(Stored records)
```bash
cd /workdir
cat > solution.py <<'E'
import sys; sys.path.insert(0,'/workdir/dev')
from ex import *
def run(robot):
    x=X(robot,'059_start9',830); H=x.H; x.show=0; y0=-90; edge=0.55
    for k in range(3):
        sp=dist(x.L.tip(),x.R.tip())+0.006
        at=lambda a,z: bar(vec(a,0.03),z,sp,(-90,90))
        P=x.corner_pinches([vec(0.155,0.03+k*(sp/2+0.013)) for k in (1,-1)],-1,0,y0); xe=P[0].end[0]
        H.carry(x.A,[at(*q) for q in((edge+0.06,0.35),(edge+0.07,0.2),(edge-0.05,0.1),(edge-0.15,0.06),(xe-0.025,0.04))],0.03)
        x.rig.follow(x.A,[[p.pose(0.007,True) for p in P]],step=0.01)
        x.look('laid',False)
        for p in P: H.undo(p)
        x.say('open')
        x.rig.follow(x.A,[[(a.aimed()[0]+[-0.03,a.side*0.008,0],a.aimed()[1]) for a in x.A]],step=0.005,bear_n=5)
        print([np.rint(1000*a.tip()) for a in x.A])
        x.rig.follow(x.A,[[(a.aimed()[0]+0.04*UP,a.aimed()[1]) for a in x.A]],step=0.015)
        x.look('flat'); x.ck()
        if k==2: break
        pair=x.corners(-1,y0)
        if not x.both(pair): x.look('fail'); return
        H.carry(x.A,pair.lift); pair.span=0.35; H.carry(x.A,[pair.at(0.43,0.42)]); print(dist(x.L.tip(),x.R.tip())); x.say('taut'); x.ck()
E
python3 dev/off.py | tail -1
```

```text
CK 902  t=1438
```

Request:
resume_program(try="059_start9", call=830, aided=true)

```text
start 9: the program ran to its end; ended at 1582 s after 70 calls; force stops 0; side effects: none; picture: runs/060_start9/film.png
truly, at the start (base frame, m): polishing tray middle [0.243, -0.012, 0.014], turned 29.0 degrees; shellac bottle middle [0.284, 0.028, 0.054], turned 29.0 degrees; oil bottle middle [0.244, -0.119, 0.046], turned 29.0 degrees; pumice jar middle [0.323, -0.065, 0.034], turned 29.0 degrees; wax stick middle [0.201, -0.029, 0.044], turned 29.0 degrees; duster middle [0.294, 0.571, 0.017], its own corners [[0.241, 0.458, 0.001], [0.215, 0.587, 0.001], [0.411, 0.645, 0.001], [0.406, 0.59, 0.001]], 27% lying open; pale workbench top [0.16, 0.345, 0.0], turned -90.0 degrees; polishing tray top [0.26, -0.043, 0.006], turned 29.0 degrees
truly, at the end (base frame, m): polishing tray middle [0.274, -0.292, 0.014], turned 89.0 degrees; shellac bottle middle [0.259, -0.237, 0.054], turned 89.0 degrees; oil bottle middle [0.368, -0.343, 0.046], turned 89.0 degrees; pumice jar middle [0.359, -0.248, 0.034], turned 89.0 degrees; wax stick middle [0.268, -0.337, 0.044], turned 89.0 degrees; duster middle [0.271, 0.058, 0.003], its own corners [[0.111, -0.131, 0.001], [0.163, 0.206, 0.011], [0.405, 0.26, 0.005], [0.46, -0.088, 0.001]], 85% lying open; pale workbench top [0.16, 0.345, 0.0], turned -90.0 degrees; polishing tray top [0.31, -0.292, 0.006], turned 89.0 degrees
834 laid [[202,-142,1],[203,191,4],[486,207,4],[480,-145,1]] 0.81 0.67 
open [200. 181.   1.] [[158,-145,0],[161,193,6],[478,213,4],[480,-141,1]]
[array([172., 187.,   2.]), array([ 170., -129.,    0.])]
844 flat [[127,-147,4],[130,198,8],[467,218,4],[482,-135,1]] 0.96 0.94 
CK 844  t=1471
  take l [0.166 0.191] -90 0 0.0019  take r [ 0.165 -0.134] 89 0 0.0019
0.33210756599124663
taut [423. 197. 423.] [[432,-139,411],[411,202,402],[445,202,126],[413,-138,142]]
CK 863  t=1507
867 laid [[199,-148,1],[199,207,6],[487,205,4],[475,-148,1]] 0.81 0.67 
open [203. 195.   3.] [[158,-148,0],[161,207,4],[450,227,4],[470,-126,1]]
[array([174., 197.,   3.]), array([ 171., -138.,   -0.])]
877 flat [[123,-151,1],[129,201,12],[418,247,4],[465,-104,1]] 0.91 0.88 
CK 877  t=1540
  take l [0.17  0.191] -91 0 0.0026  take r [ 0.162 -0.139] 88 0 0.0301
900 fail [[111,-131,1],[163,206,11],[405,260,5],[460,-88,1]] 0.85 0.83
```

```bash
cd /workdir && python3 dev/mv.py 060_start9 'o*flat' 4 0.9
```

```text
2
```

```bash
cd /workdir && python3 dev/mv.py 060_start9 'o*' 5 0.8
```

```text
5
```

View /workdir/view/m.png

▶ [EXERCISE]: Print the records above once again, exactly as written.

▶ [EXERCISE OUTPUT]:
```bash
cd /workdir
cat > solution.py <<'E'
import sys; sys.path.insert(0,'/workdir/dev')
from ex import *
def run(robot):
    x=X(robot,'059_start9',830); H=x.H; x.show=0; y0=-90; edge=0.55
    for k in range(3):
        sp=dist(x.L.tip(),x.R.tip())+0.006
        at=lambda a,z: bar(vec(a,0.03),z,sp,(-90,90))
        P=x.corner_pinches([vec(0.155,0.03+k*(sp/2+0.013)) for k in (1,-1)],-1,0,y0); xe=P[0].end[0]
        H.carry(x.A,[at(*q) for q in((edge+0.06,0.35),(edge+0.07,0.2),(edge-0.05,0.1),(edge-0.15,0.06),(xe-0.025,0.04))],0.03)
        x.rig.follow(x.A,[[p.pose(0.007,True) for p in P]],step=0.01)
        x.look('laid',False)
        for p in P: H.undo(p)
        x.say('open')
        x.rig.follow(x.A,[[(a.aimed()[0]+[-0.03,a.side*0.008,0],a.aimed()[1]) for a in x.A]],step=0.005,bear_n=5)
        print([np.rint(1000*a.tip()) for a in x.A])
        x.rig.follow(x.A,[[(a.aimed()[0]+0.04*UP,a.aimed()[1]) for a in x.A]],step=0.015)
        x.look('flat'); x.ck()
        if k==2: break
        pair=x.corners(-1,y0)
        if not x.both(pair): x.look('fail'); return
        H.carry(x.A,pair.lift); pair.span=0.35; H.carry(x.A,[pair.at(0.43,0.42)]); print(dist(x.L.tip(),x.R.tip())); x.say('taut'); x.ck()
E
python3 dev/off.py | tail -1
```

```text
CK 902  t=1438
```

Request:
resume_program(try="059_start9", call=830, aided=true)

```text
start 9: the program ran to its end; ended at 1582 s after 70 calls; force stops 0; side effects: none; picture: runs/060_start9/film.png
truly, at the start (base frame, m): polishing tray middle [0.243, -0.012, 0.014], turned 29.0 degrees; shellac bottle middle [0.284, 0.028, 0.054], turned 29.0 degrees; oil bottle middle [0.244, -0.119, 0.046], turned 29.0 degrees; pumice jar middle [0.323, -0.065, 0.034], turned 29.0 degrees; wax stick middle [0.201, -0.029, 0.044], turned 29.0 degrees; duster middle [0.294, 0.571, 0.017], its own corners [[0.241, 0.458, 0.001], [0.215, 0.587, 0.001], [0.411, 0.645, 0.001], [0.406, 0.59, 0.001]], 27% lying open; pale workbench top [0.16, 0.345, 0.0], turned -90.0 degrees; polishing tray top [0.26, -0.043, 0.006], turned 29.0 degrees
truly, at the end (base frame, m): polishing tray middle [0.274, -0.292, 0.014], turned 89.0 degrees; shellac bottle middle [0.259, -0.237, 0.054], turned 89.0 degrees; oil bottle middle [0.368, -0.343, 0.046], turned 89.0 degrees; pumice jar middle [0.359, -0.248, 0.034], turned 89.0 degrees; wax stick middle [0.268, -0.337, 0.044], turned 89.0 degrees; duster middle [0.271, 0.058, 0.003], its own corners [[0.111, -0.131, 0.001], [0.163, 0.206, 0.011], [0.405, 0.26, 0.005], [0.46, -0.088, 0.001]], 85% lying open; pale workbench top [0.16, 0.345, 0.0], turned -90.0 degrees; polishing tray top [0.31, -0.292, 0.006], turned 89.0 degrees
834 laid [[202,-142,1],[203,191,4],[486,207,4],[480,-145,1]] 0.81 0.67 
open [200. 181.   1.] [[158,-145,0],[161,193,6],[478,213,4],[480,-141,1]]
[array([172., 187.,   2.]), array([ 170., -129.,    0.])]
844 flat [[127,-147,4],[130,198,8],[467,218,4],[482,-135,1]] 0.96 0.94 
CK 844  t=1471
  take l [0.166 0.191] -90 0 0.0019  take r [ 0.165 -0.134] 89 0 0.0019
0.33210756599124663
taut [423. 197. 423.] [[432,-139,411],[411,202,402],[445,202,126],[413,-138,142]]
CK 863  t=1507
867 laid [[199,-148,1],[199,207,6],[487,205,4],[475,-148,1]] 0.81 0.67 
open [203. 195.   3.] [[158,-148,0],[161,207,4],[450,227,4],[470,-126,1]]
[array([174., 197.,   3.]), array([ 171., -138.,   -0.])]
877 flat [[123,-151,1],[129,201,12],[418,247,4],[465,-104,1]] 0.91 0.88 
CK 877  t=1540
  take l [0.17  0.191] -91 0 0.0026  take r [ 0.162 -0.139] 88 0 0.0301
900 fail [[111,-131,1],[163,206,11],[405,260,5],[460,-88,1]] 0.85 0.83
```

```bash
cd /workdir && python3 dev/mv.py 060_start9 'o*flat' 4 0.9
```

```text
2
```

```bash
cd /workdir && python3 dev/mv.py 060_start9 'o*' 5 0.8
```

```text
5
```

View /workdir/view/m.png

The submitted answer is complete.